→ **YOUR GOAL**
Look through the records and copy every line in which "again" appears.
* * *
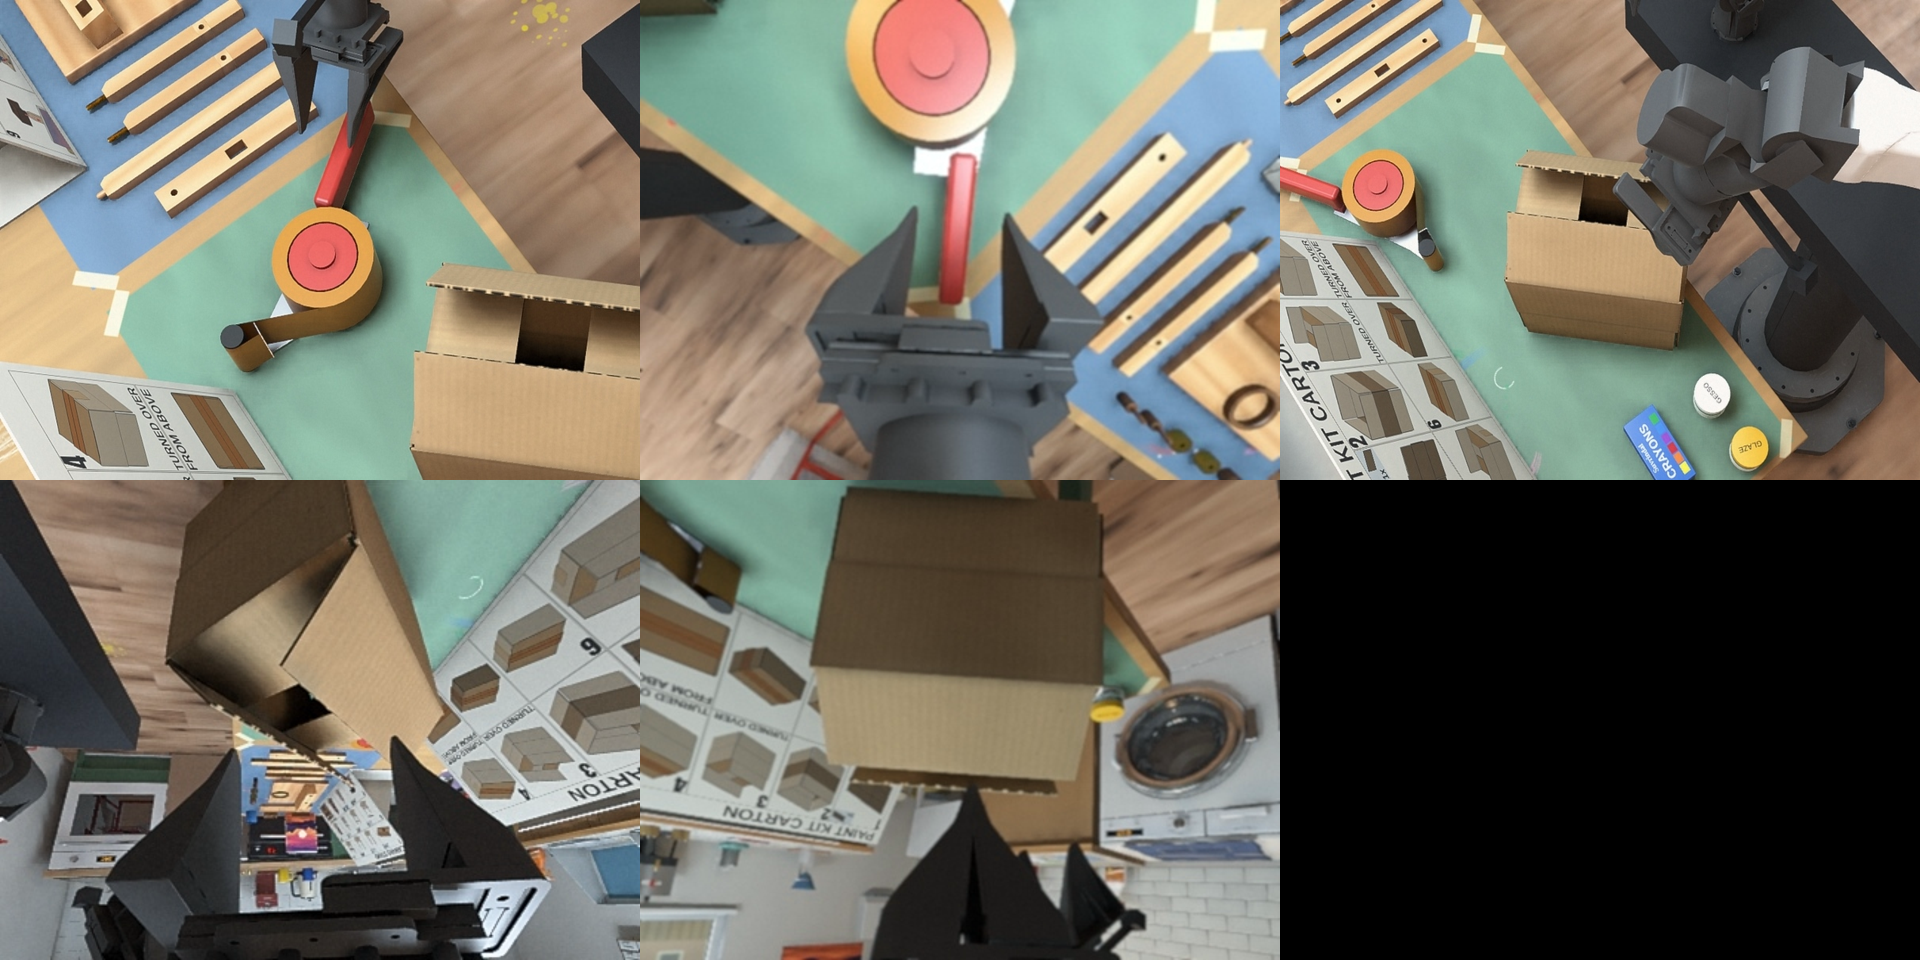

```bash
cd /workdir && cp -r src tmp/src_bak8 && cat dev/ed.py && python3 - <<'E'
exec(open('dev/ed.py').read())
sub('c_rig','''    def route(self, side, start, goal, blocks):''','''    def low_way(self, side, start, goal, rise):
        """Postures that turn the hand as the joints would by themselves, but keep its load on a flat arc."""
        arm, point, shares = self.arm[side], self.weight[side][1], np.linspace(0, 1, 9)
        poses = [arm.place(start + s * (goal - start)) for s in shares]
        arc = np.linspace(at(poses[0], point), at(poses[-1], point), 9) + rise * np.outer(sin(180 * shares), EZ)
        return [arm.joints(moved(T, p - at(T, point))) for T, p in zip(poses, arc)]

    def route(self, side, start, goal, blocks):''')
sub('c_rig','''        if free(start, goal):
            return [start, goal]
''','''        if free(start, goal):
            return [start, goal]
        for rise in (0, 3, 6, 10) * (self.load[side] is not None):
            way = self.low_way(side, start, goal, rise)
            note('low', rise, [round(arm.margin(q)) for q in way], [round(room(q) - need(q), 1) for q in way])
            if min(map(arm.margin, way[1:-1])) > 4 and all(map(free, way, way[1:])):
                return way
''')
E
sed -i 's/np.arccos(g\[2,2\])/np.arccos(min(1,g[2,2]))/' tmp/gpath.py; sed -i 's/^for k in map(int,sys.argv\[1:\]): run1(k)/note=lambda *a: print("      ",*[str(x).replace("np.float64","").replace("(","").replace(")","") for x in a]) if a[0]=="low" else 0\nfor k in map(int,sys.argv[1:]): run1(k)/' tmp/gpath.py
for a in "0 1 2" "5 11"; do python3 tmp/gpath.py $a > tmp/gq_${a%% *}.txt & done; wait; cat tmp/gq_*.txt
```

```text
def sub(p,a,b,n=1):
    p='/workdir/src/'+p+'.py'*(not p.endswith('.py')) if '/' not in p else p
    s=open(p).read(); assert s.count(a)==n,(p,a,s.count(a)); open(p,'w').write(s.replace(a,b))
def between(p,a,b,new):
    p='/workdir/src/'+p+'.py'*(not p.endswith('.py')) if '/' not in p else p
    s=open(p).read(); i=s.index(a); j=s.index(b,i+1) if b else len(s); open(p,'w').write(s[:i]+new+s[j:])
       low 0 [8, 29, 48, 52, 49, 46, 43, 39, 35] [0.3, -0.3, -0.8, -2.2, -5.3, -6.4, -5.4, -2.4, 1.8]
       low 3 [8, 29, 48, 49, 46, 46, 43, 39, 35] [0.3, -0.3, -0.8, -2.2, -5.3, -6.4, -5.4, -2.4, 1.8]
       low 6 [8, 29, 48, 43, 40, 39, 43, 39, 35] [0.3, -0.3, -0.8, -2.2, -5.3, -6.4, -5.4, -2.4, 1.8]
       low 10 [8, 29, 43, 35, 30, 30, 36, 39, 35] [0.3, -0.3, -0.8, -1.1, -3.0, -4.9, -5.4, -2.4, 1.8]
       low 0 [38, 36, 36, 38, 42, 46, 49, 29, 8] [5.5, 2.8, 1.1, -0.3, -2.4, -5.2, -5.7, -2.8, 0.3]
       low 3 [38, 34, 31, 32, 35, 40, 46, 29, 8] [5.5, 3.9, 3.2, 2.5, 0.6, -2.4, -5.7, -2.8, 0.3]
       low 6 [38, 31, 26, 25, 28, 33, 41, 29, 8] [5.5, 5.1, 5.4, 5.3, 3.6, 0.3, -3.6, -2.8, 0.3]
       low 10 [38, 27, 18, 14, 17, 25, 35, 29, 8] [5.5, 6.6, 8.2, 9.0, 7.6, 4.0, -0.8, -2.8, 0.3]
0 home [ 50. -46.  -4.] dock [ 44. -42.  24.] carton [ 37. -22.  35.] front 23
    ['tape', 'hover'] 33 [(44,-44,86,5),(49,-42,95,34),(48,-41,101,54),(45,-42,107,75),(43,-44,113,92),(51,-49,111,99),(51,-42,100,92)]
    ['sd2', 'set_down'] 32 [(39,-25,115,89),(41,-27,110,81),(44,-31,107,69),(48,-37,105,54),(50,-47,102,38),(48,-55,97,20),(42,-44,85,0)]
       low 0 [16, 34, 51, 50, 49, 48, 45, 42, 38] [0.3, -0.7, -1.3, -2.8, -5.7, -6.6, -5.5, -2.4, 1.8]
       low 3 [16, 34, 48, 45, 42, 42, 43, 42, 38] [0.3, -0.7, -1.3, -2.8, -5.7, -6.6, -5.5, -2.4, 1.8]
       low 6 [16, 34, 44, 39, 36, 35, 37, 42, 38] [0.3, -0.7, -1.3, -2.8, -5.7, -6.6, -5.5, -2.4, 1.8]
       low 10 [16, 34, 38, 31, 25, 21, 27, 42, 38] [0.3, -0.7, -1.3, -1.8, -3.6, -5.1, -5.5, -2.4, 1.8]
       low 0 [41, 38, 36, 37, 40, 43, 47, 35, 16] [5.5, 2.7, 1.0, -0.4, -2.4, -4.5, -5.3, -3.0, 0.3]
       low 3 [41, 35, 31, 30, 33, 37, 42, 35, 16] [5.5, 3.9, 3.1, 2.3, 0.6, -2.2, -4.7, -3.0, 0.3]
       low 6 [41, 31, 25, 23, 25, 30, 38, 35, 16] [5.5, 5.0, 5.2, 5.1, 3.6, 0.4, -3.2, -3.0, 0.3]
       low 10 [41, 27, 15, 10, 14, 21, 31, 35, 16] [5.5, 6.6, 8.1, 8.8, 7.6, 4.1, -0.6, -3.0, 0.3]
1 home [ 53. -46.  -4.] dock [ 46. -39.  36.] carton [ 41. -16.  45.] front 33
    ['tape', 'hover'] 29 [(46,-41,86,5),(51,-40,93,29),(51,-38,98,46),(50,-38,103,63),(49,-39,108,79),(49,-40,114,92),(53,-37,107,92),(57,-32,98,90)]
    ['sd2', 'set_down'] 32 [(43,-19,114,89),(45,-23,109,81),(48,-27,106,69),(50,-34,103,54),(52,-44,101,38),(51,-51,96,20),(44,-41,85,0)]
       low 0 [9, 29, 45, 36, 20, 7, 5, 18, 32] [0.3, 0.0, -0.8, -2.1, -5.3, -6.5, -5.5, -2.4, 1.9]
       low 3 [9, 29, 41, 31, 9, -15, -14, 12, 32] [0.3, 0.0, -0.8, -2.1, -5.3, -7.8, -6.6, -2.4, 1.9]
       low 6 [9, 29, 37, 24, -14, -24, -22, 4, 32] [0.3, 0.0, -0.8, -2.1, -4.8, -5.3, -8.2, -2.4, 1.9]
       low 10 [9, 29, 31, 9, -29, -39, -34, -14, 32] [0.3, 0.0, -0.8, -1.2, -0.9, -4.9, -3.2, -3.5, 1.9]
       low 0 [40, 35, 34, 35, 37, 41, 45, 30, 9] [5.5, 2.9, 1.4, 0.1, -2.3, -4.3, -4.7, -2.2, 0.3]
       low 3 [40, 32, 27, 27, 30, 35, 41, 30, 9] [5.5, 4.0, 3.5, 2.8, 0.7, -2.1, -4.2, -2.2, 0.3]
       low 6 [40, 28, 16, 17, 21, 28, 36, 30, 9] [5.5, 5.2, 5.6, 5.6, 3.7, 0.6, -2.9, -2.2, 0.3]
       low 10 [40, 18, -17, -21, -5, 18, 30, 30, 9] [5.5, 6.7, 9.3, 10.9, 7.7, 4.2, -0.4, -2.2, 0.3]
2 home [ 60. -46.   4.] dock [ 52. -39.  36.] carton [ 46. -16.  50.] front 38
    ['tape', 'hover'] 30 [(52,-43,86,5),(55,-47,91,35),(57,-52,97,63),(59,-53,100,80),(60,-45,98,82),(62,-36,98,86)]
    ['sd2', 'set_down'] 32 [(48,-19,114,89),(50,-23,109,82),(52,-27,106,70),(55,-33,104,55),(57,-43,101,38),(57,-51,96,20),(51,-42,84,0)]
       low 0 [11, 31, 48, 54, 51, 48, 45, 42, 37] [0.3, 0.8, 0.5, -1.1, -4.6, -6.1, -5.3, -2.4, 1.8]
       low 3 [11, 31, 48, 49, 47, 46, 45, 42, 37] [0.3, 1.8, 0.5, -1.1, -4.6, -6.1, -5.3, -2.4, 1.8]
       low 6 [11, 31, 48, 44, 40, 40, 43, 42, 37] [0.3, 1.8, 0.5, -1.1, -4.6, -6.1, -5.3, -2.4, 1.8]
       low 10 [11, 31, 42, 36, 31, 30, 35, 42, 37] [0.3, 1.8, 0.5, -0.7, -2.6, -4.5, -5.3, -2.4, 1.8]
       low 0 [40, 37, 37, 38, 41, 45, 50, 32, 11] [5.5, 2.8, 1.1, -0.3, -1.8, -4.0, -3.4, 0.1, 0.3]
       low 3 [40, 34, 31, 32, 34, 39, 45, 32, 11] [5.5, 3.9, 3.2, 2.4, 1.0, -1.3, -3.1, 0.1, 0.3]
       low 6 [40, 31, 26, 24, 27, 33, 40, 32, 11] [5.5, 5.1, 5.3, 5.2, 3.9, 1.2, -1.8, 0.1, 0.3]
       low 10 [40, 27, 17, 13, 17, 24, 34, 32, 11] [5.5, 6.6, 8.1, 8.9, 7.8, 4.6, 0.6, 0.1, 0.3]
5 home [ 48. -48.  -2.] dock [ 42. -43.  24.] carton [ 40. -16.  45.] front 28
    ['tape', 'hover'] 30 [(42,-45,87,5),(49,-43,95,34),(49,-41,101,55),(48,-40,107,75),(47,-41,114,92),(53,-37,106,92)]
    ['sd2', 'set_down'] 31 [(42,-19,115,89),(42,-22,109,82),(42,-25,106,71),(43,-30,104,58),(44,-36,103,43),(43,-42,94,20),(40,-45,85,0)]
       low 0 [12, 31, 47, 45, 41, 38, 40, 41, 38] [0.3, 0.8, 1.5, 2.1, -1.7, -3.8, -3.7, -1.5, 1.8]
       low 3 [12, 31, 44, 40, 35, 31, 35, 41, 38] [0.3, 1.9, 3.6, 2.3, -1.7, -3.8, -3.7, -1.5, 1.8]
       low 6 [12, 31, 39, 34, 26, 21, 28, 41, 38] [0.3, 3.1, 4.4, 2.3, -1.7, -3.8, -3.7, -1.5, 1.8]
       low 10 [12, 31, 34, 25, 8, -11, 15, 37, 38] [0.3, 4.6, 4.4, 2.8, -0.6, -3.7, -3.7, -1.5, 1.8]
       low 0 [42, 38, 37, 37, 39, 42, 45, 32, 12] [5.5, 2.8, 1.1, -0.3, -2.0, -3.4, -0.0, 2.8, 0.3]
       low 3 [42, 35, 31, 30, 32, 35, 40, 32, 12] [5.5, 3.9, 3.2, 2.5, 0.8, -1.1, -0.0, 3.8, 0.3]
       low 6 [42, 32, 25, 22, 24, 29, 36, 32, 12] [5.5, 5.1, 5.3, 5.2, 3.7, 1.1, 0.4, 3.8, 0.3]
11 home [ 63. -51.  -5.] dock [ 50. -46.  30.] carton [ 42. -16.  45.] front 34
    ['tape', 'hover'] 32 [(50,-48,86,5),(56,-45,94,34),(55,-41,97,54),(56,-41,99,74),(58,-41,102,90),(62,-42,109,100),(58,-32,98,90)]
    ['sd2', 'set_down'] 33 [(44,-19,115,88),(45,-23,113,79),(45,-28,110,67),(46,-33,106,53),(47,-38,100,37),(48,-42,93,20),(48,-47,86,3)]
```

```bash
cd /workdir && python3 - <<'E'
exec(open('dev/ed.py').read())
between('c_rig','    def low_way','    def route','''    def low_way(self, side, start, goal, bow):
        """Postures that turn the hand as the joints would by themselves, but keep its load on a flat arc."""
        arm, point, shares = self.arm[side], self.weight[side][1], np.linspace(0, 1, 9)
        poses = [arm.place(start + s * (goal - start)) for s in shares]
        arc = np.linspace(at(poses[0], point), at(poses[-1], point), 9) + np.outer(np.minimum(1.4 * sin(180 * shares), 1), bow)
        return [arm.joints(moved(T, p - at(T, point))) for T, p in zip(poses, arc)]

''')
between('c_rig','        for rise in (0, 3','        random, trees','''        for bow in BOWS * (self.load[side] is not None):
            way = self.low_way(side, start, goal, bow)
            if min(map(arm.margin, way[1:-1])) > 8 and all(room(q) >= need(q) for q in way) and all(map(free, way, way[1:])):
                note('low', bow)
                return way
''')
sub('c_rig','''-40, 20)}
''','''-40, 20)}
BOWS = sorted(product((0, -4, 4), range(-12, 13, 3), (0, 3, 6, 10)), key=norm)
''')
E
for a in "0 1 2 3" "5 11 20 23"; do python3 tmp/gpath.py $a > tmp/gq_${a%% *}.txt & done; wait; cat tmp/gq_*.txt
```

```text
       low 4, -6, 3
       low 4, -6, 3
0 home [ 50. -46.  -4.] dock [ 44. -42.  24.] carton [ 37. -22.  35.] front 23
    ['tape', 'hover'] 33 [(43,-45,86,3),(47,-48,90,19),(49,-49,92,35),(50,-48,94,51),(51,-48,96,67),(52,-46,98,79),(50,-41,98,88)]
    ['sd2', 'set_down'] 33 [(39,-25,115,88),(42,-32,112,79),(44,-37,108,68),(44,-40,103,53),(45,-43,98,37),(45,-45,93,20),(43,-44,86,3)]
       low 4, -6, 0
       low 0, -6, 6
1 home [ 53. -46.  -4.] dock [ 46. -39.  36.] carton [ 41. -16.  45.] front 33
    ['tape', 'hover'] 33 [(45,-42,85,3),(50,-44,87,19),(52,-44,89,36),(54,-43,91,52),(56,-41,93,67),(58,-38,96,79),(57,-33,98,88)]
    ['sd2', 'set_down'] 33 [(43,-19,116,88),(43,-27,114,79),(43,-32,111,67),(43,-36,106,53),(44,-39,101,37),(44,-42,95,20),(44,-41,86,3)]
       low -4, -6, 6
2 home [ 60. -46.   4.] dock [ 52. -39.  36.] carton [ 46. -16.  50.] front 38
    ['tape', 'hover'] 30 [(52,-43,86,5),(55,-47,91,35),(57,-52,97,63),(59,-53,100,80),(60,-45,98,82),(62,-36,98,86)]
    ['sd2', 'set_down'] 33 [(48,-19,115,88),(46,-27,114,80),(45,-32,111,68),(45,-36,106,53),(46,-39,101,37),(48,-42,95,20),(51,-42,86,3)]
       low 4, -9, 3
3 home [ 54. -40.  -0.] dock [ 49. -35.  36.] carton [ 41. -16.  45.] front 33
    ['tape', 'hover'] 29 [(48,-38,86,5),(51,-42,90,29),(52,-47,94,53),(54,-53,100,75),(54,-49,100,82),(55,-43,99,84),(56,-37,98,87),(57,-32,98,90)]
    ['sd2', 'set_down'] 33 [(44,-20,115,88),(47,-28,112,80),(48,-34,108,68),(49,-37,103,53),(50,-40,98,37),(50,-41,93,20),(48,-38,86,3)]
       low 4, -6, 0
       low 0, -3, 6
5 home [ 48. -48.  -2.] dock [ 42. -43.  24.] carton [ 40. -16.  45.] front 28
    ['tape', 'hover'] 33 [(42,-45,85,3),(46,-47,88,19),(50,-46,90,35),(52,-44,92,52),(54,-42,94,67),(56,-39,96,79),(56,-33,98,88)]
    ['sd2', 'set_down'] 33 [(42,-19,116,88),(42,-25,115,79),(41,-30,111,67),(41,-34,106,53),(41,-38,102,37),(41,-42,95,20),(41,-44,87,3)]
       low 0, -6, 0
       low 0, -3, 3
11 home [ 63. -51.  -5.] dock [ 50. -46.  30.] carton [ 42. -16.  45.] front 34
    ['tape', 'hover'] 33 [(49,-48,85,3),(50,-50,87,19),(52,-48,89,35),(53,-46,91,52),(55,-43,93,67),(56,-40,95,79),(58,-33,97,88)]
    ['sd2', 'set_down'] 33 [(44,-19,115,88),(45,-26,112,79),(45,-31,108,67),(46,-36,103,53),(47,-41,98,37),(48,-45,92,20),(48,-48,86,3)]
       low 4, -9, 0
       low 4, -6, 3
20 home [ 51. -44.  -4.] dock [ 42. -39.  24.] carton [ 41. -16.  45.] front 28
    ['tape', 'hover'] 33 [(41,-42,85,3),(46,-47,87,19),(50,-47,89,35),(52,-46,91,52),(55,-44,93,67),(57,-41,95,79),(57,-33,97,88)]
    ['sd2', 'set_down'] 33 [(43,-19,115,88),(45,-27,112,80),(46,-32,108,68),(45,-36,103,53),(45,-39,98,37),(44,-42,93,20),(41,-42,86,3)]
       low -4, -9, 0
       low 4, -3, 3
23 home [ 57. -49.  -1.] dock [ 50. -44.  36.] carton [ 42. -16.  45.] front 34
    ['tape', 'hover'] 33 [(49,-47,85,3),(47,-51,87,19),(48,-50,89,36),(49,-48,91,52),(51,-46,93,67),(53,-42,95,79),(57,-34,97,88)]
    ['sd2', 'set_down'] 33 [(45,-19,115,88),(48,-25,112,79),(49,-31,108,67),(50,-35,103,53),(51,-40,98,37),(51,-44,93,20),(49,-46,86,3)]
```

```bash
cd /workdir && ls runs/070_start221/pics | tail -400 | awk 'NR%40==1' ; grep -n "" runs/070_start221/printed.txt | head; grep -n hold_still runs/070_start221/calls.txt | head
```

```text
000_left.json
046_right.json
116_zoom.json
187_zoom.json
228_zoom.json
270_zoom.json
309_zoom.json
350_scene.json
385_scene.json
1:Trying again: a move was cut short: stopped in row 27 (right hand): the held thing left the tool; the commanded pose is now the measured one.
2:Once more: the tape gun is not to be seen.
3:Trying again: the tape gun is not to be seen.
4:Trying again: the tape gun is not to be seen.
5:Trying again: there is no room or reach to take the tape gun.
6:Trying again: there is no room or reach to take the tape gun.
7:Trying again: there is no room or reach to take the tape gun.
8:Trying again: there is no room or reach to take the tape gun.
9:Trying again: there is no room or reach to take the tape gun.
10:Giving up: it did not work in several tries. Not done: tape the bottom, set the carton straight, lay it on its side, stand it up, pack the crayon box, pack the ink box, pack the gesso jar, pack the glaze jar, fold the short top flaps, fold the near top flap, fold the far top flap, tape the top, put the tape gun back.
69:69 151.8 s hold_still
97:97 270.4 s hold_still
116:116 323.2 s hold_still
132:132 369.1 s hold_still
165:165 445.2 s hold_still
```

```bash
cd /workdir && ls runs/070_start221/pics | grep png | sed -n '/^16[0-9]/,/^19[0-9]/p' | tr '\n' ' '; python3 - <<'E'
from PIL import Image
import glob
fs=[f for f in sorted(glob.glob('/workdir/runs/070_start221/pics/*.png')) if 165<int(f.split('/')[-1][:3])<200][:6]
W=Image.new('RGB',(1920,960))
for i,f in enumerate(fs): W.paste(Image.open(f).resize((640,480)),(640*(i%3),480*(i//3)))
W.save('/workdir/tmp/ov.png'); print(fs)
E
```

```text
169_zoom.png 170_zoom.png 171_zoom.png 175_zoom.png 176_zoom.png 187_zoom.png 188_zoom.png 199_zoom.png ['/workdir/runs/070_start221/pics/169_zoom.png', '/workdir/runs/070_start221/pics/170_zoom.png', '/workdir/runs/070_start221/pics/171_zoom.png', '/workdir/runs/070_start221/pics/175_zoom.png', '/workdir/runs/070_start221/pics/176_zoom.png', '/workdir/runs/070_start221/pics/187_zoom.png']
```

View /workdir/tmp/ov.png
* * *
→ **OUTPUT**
1:Trying again: a move was cut short: stopped in row 27 (right hand): the held thing left the tool; the commanded pose is now the measured one.
3:Trying again: the tape gun is not to be seen.
4:Trying again: the tape gun is not to be seen.
5:Trying again: there is no room or reach to take the tape gun.
6:Trying again: there is no room or reach to take the tape gun.
7:Trying again: there is no room or reach to take the tape gun.
8:Trying again: there is no room or reach to take the tape gun.
9:Trying again: there is no room or reach to take the tape gun.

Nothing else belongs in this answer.